Since the Salinas Valley as the crow flies is only about forty miles from the coast, we felt safe in choosing a Mexican restaurant that served sea food. Fish tacos were abundant all over town, but we chose a little place called El Lugarcito, (yes, the name translates into English as “the little place.”) This festively over-decorated spot is clearly a local gathering place, as four young women, without a husband, child or boyfriend in sight, were already sipping on giant Margaritas in the early afternoon. These enormous refreshments were served in fishbowl-like stemmed containers which actually had metal clips on the rim holding upside down beer bottles (or could they have been wine coolers or soda pop?) pouring even more libations into the already generous elixirs.
We skipped the happy drinks and went straight to the menu. I chose Caldo de Pescado (fish soup,) which arrived in a bowl even bigger than the Margarita glasses. It was a perfectly seasoned spicy broth filled with big chunks of potatoes and carrots and an entire fish, skin bones and tail, though thankfully not the head, cut into five or six horizontal slices. Served with fresh tortillas and lime wedges, this hearty soup was divine!
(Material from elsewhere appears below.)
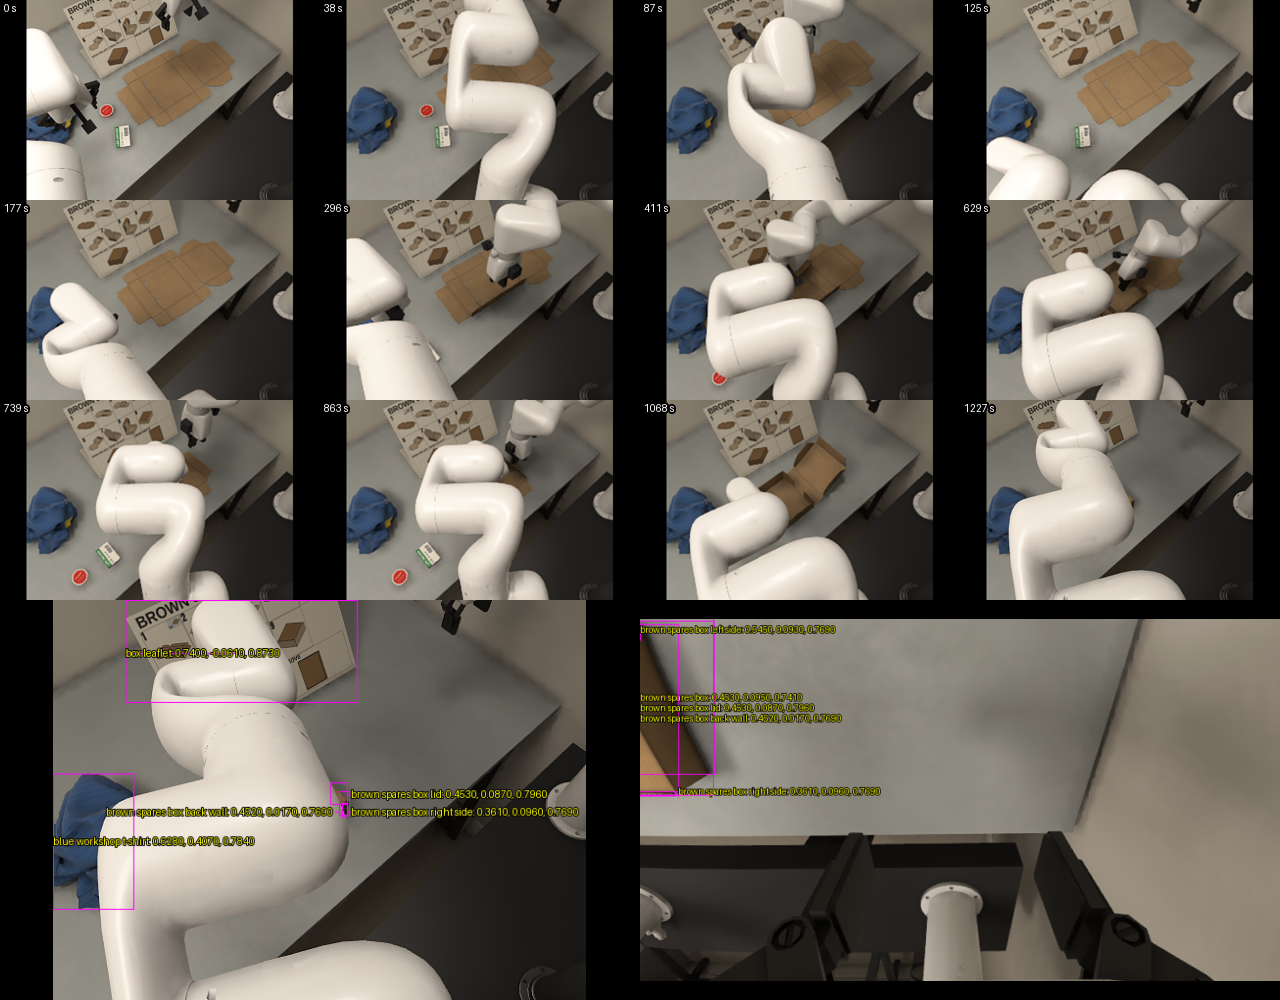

Kathleen was just as lucky. She ordered the Coctel de Camarones (shrimp cocktail,) which arrived in one of the huge Margarita fishbowls, loaded with freshly cooked shrimp, spicy red sauce and chopped avocado. A perfect end to a perfect California Road Trip. To keep these happy memories alive and to infuse them into your own daily lives wherever you may live, we leave our readers with the recipe for the best California-Mexican Hot Sauce we have ever eaten.
Isaac’s Roasted Tomato Salsa
Makes: 3-4 cups of Salsa
- 6 large tomatoes, cored (ripe summer tomatoes are best.)
- 5-6 garlic cloves, peeled
- 2 pasilla chilies
- 4 jalapeno chilis
- 2-3 serrano chilis
- ½ teaspoon salt
- ¼ teaspoon freshly ground black bepper
- ½ teaspoon ground cumin
- ¼ teaspoon dried Mexican oregano, crumbled
- In batches, roast the cored tomatoes on a medium hot griddle, turning the tomatoes with tongs to blacken all the sides. Loosely cover the griddle with a lid or foil during the roasting process. When the tomatoes are shrunken and the skin is blackened, scrape the tomatoes and any juice into a food processor.
- Add the garlic to the last batch of tomatoes on the griddle and scrape the tomatoes and garlic into the food processor. Roast the chilis, also in batches, until the skin is blackened and bubbled.
- Transfer the chilis into a plastic bag as they are roasted, keeping the bag closed so the steam will loosen the skins. Let the chilis steam until they are cool enough to handle, about 10 minutes.
- Wearing gloves to protect your hands, cut open the chilis with a paring knife and scrape some of the seeds from the chilis. Then scrape off as much of the skin from the chilis as possible, but don’t worry if some of the skin remains on the chilis, as any remaining skin will be ground up in the food processor.
- Add the seeded and peeled chilis to the tomatoes and garlic in the food processor, and pulse, scraping down the sides as needed with a rubber spatula, until the mixture is uniformly chopped and of a smoothish but not totally liquid consistency. Season with salt, pepper, cumin and dried oregano, adding more or less of each spice to taste.
- Transfer the Salsa to 3 or 4 one-cup glass jars with lids and refrigerate. The Salsa keeps well in the refrigerator for 3-4 weeks.